Nairobi (AFP) - South Sudan's former rebel leader and ex-vice president Riek Machar has escaped to the neighbouring Democratic Republic of Congo following violent clashes last month, officials said Thursday.

His precise whereabouts remained unclear but a United Nations spokesman confirmed his presence in the country.

UN deputy spokesman Farhan Haq said Congolese authorities had asked the MONUSCO peacekeeping mission there to help transfer Machar and his family from a location near the border with South Sudan to elsewhere in DR Congo.

"MONUSCO (the UN's mission in DR Congo) became aware yesterday of the presence of Riek Machar in DRC and the DRC authorities requested MONUSCO to facilitate his extraction and transfer," Haq told reporters in New York.

"He has been handed over to the DRC authorities," he said, adding that the transfer was done for "humanitarian reasons" and "with his consent".

"We have provided him with whatever medical assistance he needs," Haq said, declining to give further details.

The UN mission in South Sudan had "no involvement" in Machar's departure, he added.

A source close to the matter told AFP that Machar could be in the northern city of Kisangani, but there was no official confirmation.

The UN spokesman said the agency did not know

A statement from Machar's SPLM-IO party said the leader had been "evacuated to a safe country within the region" without naming Congo.

A party source had earlier told AFP that Machar was in the Congolese capital Kinshasa but wanted "to go as soon as possible to Ethiopia".

Civil war broke out in South Sudan in December 2013 when President Salva Kiir accused Machar, then his deputy, of plotting a coup. The fighting has split the world's newest country along ethnic lines and driven it to the brink of collapse.

A peace deal signed between the government and rebels a year ago has so far failed to end the conflict. And last month Juba was rocked by several days of heavy fighting between Kiir's forces and those loyal to Machar.

Machar's whereabouts had been unclear since the fighting flared in Juba between July 8 and 11 and led to his outgunned and outnumbered forces being chased from the city by government troops.

He was subsequently replaced as vice president on July 25 by Taban Deng Gai, a former friend and ally.

Deng warned Wednesday that Machar should stay out of politics to allow peace despite previously indicating that if Machar returned to Juba he would stand aside.

- Cost of war -

If Machar is indeed seeking to travel to Ethiopia, a regional power broker that hosted peace talks through the trade bloc IGAD, it would suggest he has no intention of being cut out of negotiations or pushed from power.

Several former rebel commanders have warned they consider Deng's elevation to vice president to be "treason".

South Sudan's civil war has been characterised by war crimes and human rights abuses with civilians massacred -- often along tribal lines -- women and girls raped and children forced to become soldiers.

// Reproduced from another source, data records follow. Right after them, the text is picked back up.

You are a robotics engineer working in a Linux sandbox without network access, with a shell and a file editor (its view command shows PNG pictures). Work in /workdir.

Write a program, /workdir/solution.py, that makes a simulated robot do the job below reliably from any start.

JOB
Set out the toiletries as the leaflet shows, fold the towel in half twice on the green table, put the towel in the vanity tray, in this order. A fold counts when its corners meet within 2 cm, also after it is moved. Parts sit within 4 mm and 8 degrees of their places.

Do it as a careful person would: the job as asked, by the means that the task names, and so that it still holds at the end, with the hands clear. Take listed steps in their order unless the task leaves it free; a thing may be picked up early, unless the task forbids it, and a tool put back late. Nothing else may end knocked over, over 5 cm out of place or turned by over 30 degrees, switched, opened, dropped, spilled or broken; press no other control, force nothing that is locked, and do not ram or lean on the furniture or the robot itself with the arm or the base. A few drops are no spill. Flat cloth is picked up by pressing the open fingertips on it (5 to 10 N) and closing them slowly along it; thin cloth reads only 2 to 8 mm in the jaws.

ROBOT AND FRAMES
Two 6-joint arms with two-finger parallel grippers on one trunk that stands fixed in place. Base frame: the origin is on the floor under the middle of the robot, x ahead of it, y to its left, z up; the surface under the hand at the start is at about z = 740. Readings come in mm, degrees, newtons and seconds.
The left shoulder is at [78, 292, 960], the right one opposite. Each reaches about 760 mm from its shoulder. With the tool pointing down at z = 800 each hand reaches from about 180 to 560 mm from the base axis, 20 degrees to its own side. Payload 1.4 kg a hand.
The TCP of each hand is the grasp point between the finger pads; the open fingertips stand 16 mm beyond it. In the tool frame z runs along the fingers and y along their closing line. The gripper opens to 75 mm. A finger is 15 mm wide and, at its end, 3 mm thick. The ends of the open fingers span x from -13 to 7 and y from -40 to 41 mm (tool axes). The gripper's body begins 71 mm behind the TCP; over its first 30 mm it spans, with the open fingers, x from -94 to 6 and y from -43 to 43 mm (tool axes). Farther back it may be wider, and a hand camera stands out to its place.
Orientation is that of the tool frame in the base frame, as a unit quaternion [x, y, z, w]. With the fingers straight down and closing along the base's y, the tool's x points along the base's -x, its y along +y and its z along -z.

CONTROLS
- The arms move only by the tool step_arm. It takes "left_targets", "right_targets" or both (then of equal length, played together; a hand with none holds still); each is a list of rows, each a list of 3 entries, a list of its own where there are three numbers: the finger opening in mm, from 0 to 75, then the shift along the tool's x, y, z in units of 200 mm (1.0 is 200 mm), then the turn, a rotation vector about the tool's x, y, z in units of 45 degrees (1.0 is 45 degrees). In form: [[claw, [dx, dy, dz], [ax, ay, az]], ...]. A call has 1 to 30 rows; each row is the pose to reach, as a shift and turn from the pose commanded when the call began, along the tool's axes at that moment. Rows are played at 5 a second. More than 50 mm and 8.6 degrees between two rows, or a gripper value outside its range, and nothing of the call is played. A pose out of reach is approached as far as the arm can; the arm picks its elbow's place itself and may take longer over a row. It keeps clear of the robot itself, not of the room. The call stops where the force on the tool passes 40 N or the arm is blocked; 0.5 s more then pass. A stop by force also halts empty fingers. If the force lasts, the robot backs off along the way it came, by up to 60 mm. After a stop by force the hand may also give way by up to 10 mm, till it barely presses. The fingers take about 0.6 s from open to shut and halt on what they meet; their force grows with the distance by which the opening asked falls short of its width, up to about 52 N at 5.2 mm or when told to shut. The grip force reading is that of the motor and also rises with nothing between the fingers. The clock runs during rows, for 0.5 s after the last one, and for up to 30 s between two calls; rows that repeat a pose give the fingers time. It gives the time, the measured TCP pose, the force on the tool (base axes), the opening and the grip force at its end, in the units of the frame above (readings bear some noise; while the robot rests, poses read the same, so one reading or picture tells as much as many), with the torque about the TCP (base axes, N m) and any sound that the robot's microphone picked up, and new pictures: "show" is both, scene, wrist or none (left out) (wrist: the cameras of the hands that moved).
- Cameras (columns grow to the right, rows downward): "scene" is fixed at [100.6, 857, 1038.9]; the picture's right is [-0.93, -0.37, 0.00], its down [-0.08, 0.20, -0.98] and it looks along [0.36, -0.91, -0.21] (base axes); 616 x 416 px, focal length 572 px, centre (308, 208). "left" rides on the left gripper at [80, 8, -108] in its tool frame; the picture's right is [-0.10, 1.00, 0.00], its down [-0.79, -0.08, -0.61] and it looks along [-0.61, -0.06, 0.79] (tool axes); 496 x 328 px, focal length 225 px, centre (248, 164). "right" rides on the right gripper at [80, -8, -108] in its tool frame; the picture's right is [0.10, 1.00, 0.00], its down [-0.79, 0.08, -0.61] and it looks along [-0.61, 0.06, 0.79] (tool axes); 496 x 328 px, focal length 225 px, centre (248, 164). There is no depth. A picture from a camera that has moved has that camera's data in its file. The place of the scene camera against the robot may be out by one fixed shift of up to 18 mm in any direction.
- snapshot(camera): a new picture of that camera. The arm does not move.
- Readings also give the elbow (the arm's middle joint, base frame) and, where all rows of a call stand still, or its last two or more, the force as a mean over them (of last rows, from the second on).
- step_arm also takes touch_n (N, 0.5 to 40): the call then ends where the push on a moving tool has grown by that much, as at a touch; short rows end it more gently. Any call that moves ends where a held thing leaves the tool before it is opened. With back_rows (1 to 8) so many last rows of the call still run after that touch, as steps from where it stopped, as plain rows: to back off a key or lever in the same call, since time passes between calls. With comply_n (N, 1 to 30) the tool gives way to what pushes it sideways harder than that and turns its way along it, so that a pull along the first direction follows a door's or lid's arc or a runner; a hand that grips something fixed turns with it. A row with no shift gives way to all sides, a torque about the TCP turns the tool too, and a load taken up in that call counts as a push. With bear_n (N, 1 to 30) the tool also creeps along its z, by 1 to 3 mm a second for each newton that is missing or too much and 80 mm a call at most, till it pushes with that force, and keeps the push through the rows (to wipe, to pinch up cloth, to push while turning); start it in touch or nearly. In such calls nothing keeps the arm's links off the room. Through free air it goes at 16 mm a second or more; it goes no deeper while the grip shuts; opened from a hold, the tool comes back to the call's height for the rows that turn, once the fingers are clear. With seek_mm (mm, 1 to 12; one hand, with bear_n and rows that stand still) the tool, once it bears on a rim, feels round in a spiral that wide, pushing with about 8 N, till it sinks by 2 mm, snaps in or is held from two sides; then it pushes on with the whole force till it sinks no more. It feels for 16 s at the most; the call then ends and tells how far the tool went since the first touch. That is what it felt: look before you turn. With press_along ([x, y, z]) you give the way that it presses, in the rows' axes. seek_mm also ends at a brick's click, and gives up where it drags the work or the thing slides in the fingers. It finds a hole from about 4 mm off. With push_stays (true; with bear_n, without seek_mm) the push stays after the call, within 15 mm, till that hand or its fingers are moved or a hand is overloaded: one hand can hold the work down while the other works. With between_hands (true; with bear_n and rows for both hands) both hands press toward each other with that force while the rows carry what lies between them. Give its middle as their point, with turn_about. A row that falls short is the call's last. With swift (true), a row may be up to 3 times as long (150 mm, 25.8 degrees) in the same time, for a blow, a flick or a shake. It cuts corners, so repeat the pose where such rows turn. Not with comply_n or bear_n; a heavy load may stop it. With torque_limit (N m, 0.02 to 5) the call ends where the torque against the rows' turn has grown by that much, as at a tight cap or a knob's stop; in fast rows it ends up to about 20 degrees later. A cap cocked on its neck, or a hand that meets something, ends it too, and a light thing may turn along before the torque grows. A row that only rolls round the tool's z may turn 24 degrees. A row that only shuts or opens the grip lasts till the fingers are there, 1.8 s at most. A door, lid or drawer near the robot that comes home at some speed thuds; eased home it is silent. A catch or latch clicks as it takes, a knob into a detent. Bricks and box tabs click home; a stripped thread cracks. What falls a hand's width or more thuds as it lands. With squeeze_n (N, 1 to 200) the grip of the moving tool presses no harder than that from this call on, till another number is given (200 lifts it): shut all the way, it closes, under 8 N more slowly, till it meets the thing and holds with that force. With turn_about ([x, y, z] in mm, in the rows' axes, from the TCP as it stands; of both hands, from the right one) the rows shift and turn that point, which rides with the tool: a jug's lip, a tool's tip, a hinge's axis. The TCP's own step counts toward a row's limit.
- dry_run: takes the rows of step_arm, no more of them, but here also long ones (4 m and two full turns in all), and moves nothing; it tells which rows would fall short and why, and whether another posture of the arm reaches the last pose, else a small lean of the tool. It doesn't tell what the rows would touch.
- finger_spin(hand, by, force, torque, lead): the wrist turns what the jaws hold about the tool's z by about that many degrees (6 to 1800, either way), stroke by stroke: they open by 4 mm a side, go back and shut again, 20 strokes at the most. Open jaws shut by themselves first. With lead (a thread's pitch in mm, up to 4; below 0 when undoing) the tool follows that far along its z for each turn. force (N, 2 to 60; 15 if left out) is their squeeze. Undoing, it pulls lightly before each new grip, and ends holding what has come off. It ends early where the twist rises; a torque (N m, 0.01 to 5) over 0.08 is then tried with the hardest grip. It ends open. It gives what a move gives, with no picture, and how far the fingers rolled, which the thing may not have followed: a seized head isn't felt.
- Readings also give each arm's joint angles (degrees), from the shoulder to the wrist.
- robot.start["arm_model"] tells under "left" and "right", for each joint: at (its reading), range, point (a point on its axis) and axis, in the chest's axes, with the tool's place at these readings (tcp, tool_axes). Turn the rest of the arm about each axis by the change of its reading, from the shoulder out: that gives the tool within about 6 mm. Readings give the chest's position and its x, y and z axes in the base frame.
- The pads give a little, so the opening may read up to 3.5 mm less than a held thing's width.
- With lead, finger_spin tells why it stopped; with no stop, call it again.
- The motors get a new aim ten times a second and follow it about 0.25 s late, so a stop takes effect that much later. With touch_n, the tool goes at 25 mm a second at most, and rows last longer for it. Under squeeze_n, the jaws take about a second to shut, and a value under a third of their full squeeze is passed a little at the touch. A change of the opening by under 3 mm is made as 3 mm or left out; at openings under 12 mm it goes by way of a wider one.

Homes and property have been looted and burned, and entire towns razed.

Tens of thousands of people have died and over two million have been forced from their homes.

In just the most recent documented atrocity a South Sudanese journalist was killed by government soldiers because of his tribe and foreign aid workers were shot, beaten and raped in an attack on a hotel during last month's fighting in Juba.

The targeting of foreigners spurred the United Nations to launch an investigation into why its peacekeepers failed to respond to calls for help while the attack was going on.

Last Friday the UN Security Council approved a US-drafted resolution to strengthen the 12,000-person peacekeeping mission with 4,000 additional troops drawn from regional armies and equipped with a more aggressive mandate.

Juba has yet to accept the resolution.